Assistente social (conclusão)
O assistente social teve férias em Maio. Pude falar com uma colega, a quem fiz a narrativa completa, a minha mãe não conseguia comunicar, desinteressava-se da vida, precisava com urgência de terapia da fala, já esperara cinco meses e meio, quanto mais tempo passasse, menos ela viria a recuperar. A senhora prometeu informar-se, prometeu que me telefonava no dia seguinte. Como não telefonou, voltei ao hospital, onde ela voltou a prometer que se informava e me telefonava. Não telefonou. Volvi mais uma vez ao hospital. Passadas duas semanas neste ritmo, a senhora pretextou que, pelo que eu dizia, a minha mãe entretanto progredira, não se encontrava completamente acamada, convinha-lhe um centro adaptado às necessidades – escolhemos mais três; e prometeu que, o mais tardar, até Setembro, ela seria chamada. Em Agosto impus-me novamente. Então a minha mãe? Quando é chamada? O mais tardar não era Setembro? Estamos em Agosto, esperamos há oito meses, digam quando a chamam.
– Há aqui um pormenor…
Iam-se informar, telefonavam-me – o costume. Após mais uma semana de telefonemas, subidas ao hospital, esperas e insistência, confessaram enfim a verdade: tinham-se esquecido de enviar a candidatura da minha mãe dentro do prazo, por consequência ela jamais seria chamada para a Rede Nacional dos Cuidados Continuados Integrados. A candidatura deve obrigatoriamente ser enviada pelo hospital durante a hospitalização – e não o fora. Percebi então: durante oito meses haviam-nos entretido, esperando que eu desistisse, a minha mãe morresse e, de uma ou outra forma, o embuste perdurasse.

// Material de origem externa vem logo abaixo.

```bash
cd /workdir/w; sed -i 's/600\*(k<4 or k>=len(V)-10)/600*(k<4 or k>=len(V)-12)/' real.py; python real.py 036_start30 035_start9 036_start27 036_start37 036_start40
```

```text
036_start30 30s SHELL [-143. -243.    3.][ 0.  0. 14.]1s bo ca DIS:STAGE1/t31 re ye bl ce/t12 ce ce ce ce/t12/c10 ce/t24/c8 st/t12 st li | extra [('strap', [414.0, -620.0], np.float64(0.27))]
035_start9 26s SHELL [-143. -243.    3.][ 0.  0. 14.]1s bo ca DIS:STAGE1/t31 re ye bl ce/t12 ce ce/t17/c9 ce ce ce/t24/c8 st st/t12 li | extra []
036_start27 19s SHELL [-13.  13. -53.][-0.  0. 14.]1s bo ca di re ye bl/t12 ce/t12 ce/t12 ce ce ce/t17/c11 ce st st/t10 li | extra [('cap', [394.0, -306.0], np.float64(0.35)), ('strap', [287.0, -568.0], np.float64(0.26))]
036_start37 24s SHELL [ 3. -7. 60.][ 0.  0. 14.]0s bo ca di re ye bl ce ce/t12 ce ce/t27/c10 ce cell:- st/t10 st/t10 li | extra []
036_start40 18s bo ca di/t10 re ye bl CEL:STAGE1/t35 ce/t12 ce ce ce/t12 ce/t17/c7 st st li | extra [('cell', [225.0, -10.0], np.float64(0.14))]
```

A triste consequência deste crime profissional é a minha mãe que, espero, viverá ainda muitos anos, ficar em cada dia do resto da sua vida incapaz de poder dizer o que quer, o que a preocupa, o que a incomoda ou simplesmente: de conversar.
Reclamei. Responderam-me que tinha razão. No entanto continuei a ver, uma ou outra vez, o assistente social que, sem dúvida, continua a repetir o esquecimento de outras tarefas com consequências definitivas na vida dos doentes. Assim vai a função pública.